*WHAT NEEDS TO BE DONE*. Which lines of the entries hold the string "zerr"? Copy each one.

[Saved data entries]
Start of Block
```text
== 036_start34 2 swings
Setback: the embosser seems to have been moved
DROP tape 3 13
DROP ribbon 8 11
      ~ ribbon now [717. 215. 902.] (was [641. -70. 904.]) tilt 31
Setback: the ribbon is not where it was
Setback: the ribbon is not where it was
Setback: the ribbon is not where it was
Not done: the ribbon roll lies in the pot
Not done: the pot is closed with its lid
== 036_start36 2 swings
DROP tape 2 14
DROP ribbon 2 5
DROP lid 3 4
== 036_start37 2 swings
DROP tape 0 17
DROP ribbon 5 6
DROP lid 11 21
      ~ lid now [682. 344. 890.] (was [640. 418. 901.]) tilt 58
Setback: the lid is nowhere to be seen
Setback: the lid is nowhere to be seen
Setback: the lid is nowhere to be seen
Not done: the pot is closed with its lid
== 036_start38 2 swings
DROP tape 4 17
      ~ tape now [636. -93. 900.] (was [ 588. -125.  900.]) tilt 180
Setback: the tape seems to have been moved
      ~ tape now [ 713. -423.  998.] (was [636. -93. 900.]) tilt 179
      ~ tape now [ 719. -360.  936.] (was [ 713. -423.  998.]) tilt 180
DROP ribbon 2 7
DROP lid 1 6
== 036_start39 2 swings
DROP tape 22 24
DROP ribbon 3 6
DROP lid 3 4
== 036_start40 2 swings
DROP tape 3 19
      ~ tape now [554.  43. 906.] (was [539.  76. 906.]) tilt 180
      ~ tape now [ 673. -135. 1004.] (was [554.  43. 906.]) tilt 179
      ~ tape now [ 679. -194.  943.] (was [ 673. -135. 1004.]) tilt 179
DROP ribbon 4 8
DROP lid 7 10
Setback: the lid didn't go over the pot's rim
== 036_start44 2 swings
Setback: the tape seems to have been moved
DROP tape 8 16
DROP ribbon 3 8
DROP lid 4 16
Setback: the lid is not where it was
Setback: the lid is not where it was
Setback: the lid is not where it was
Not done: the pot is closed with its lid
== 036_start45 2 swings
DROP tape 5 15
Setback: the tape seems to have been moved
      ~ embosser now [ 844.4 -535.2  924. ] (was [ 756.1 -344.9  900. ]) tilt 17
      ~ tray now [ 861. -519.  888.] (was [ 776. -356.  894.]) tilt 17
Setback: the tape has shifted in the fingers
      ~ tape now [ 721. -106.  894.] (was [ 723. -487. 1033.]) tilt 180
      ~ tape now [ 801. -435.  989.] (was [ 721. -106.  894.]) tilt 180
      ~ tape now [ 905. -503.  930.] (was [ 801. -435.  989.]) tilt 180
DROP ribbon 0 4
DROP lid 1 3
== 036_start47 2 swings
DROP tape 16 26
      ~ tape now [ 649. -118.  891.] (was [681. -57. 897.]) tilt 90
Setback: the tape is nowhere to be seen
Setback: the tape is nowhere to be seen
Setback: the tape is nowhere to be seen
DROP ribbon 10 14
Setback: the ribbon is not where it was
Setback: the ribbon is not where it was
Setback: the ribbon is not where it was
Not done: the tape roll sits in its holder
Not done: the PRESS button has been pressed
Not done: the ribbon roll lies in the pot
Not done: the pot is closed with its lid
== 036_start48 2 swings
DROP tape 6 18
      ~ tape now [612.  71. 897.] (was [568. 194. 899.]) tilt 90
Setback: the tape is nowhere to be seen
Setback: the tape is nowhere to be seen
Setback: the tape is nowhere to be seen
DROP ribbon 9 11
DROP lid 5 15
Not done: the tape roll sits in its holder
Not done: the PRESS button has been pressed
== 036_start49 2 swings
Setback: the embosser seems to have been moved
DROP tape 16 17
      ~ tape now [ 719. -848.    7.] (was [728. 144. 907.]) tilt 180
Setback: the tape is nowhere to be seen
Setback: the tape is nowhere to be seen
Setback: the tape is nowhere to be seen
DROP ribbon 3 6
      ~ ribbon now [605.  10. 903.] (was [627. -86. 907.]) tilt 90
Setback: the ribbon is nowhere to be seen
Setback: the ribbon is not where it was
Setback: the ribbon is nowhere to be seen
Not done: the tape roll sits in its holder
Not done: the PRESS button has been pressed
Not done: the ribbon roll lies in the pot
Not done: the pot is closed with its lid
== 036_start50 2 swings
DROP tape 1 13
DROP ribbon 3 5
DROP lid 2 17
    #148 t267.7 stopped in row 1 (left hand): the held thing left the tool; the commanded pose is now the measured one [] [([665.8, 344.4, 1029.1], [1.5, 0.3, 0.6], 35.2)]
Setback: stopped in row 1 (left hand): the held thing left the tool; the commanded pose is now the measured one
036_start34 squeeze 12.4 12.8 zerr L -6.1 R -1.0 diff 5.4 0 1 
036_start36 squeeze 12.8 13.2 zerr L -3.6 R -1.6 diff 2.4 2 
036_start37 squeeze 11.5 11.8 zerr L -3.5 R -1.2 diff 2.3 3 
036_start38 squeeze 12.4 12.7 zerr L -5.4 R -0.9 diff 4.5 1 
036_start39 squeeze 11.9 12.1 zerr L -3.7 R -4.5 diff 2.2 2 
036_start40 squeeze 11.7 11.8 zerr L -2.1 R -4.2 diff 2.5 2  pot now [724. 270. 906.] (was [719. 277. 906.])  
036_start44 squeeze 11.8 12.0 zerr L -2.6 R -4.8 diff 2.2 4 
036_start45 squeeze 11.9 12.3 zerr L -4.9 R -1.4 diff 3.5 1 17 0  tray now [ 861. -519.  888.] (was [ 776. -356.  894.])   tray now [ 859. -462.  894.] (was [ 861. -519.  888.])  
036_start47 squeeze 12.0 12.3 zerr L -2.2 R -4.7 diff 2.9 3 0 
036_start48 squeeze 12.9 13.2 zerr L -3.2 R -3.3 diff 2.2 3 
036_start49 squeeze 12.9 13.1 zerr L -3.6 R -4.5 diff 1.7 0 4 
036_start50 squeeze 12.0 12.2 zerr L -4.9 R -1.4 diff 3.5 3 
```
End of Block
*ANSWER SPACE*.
036_start34 squeeze 12.4 12.8 zerr L -6.1 R -1.0 diff 5.4 0 1 
036_start36 squeeze 12.8 13.2 zerr L -3.6 R -1.6 diff 2.4 2 
036_start37 squeeze 11.5 11.8 zerr L -3.5 R -1.2 diff 2.3 3 
036_start38 squeeze 12.4 12.7 zerr L -5.4 R -0.9 diff 4.5 1 
036_start39 squeeze 11.9 12.1 zerr L -3.7 R -4.5 diff 2.2 2 
036_start40 squeeze 11.7 11.8 zerr L -2.1 R -4.2 diff 2.5 2  pot now [724. 270. 906.] (was [719. 277. 906.])  
036_start44 squeeze 11.8 12.0 zerr L -2.6 R -4.8 diff 2.2 4 
036_start45 squeeze 11.9 12.3 zerr L -4.9 R -1.4 diff 3.5 1 17 0  tray now [ 861. -519.  888.] (was [ 776. -356.  894.])   tray now [ 859. -462.  894.] (was [ 861. -519.  888.])  
036_start47 squeeze 12.0 12.3 zerr L -2.2 R -4.7 diff 2.9 3 0 
036_start48 squeeze 12.9 13.2 zerr L -3.2 R -3.3 diff 2.2 3 
036_start49 squeeze 12.9 13.1 zerr L -3.6 R -4.5 diff 1.7 0 4 
036_start50 squeeze 12.0 12.2 zerr L -4.9 R -1.4 diff 3.5 3 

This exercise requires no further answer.